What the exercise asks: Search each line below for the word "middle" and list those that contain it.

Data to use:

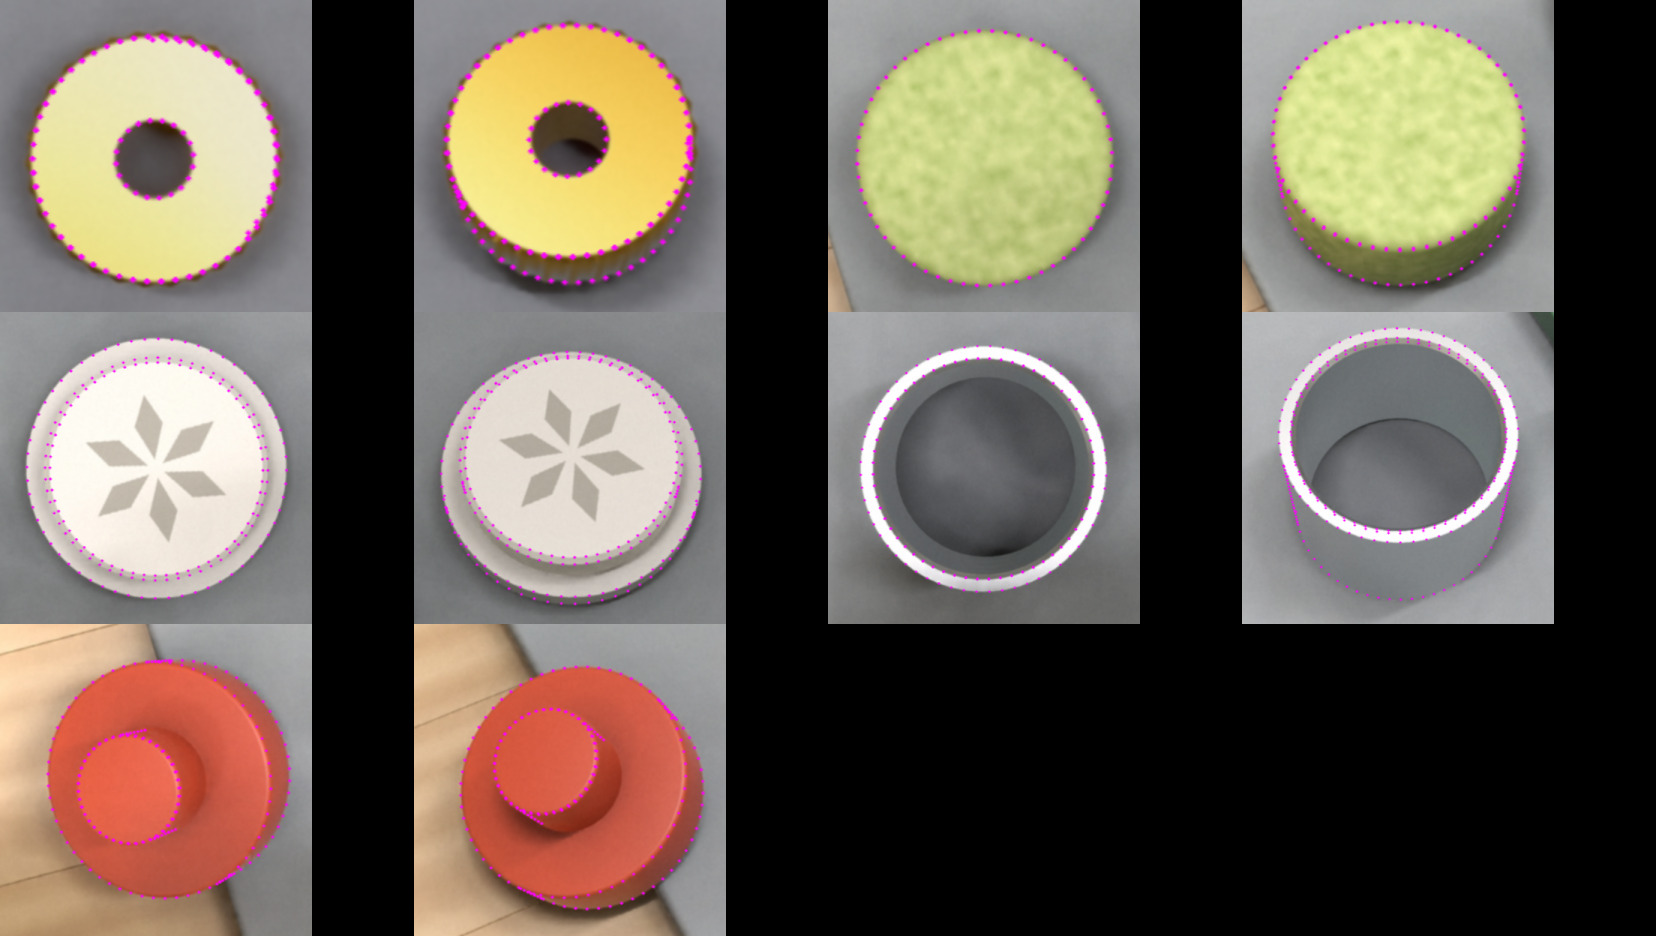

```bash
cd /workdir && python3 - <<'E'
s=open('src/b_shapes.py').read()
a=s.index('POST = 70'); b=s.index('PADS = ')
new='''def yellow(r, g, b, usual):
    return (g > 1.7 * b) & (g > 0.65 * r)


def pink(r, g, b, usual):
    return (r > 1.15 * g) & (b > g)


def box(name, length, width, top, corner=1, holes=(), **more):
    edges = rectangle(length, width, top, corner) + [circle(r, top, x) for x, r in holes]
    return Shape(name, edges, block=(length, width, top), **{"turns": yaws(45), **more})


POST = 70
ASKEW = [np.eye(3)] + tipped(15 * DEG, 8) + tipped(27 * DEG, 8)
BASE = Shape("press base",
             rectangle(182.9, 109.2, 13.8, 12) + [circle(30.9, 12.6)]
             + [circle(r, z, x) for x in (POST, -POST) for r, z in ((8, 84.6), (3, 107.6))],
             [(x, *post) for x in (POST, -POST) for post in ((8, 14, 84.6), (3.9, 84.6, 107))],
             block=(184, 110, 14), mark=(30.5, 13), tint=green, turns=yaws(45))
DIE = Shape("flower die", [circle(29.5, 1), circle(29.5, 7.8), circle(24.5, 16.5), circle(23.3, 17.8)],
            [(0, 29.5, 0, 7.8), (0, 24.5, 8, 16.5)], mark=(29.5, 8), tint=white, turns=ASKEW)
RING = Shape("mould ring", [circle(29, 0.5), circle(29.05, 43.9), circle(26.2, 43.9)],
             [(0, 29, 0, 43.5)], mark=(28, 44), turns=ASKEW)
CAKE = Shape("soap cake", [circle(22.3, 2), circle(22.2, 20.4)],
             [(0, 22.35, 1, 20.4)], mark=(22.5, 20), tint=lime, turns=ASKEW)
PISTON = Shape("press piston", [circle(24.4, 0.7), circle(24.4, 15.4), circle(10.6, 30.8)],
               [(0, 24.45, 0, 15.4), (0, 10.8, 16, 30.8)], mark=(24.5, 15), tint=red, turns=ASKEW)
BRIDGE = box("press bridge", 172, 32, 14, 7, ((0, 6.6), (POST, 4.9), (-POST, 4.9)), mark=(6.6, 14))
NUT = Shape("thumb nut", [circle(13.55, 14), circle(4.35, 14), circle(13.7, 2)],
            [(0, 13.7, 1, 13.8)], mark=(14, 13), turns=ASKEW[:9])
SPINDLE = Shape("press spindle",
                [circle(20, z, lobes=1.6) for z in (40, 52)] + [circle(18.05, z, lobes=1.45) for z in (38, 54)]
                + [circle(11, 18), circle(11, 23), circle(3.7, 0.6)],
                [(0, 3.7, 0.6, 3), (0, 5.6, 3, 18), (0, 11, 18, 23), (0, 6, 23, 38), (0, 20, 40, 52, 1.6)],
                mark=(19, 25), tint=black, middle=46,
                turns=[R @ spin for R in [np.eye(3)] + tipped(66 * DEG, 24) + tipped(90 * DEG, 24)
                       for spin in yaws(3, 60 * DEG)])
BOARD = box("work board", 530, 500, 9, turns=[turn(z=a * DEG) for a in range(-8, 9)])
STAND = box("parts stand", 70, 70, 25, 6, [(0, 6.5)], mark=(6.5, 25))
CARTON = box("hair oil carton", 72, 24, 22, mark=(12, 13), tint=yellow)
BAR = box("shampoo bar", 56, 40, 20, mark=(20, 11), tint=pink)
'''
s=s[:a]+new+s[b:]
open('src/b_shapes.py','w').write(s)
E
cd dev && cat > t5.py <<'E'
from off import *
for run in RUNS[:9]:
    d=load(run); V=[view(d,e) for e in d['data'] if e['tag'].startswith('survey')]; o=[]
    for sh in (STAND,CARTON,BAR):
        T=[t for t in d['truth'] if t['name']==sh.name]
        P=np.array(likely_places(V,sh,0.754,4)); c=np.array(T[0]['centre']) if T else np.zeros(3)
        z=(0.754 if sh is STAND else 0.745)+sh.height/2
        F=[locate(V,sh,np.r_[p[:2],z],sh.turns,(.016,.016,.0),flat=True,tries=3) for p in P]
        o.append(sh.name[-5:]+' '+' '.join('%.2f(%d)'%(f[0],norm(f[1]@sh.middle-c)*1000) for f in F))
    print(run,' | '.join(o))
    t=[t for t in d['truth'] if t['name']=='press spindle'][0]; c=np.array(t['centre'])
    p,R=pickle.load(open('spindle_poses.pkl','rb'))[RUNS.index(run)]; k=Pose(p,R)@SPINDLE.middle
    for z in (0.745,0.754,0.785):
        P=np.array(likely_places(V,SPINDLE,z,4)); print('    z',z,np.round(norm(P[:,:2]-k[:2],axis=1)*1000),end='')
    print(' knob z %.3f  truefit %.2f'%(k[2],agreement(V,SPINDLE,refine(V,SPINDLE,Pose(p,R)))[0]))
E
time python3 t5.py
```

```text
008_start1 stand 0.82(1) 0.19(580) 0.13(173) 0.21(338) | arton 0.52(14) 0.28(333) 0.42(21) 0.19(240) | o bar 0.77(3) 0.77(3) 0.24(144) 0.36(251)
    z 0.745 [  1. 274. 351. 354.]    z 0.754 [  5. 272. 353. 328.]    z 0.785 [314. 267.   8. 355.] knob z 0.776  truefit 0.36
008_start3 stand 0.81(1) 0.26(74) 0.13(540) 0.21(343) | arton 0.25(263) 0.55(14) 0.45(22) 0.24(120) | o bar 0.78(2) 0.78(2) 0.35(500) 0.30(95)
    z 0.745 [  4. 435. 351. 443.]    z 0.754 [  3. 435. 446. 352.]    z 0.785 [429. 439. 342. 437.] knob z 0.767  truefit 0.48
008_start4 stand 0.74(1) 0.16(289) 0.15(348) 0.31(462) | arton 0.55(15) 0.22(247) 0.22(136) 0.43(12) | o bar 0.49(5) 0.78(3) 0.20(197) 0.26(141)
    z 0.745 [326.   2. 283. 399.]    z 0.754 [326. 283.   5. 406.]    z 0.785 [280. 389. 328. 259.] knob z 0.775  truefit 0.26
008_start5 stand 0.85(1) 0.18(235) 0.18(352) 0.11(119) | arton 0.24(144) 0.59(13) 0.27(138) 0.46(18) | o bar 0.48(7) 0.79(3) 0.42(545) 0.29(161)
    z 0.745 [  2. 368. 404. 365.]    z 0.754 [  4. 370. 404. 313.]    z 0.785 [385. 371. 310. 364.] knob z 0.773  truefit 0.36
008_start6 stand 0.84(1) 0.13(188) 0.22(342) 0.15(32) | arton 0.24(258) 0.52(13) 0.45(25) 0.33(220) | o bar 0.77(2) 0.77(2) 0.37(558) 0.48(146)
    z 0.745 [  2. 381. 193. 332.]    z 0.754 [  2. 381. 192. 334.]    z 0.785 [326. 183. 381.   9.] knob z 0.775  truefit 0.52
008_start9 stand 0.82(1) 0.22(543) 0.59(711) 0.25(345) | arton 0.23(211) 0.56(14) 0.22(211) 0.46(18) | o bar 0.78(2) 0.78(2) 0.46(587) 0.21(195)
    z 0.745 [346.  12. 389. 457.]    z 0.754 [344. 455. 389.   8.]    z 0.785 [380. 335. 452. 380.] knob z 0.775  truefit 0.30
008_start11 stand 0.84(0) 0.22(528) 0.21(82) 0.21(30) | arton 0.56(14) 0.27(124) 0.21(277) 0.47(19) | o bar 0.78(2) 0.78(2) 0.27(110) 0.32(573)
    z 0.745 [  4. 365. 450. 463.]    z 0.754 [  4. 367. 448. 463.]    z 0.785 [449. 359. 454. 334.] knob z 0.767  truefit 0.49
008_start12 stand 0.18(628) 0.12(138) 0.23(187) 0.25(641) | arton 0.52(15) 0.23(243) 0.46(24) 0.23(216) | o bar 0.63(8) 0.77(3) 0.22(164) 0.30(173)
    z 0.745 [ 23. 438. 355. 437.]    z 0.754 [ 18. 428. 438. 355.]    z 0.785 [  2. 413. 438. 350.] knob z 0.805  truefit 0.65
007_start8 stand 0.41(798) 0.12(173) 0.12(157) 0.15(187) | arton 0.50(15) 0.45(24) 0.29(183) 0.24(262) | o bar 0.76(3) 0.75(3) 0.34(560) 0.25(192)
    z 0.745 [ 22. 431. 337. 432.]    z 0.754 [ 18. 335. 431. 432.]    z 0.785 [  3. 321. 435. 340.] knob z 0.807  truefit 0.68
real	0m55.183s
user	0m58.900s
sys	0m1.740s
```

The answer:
                mark=(19, 25), tint=black, middle=46,
        o.append(sh.name[-5:]+' '+' '.join('%.2f(%d)'%(f[0],norm(f[1]@sh.middle-c)*1000) for f in F))
    p,R=pickle.load(open('spindle_poses.pkl','rb'))[RUNS.index(run)]; k=Pose(p,R)@SPINDLE.middle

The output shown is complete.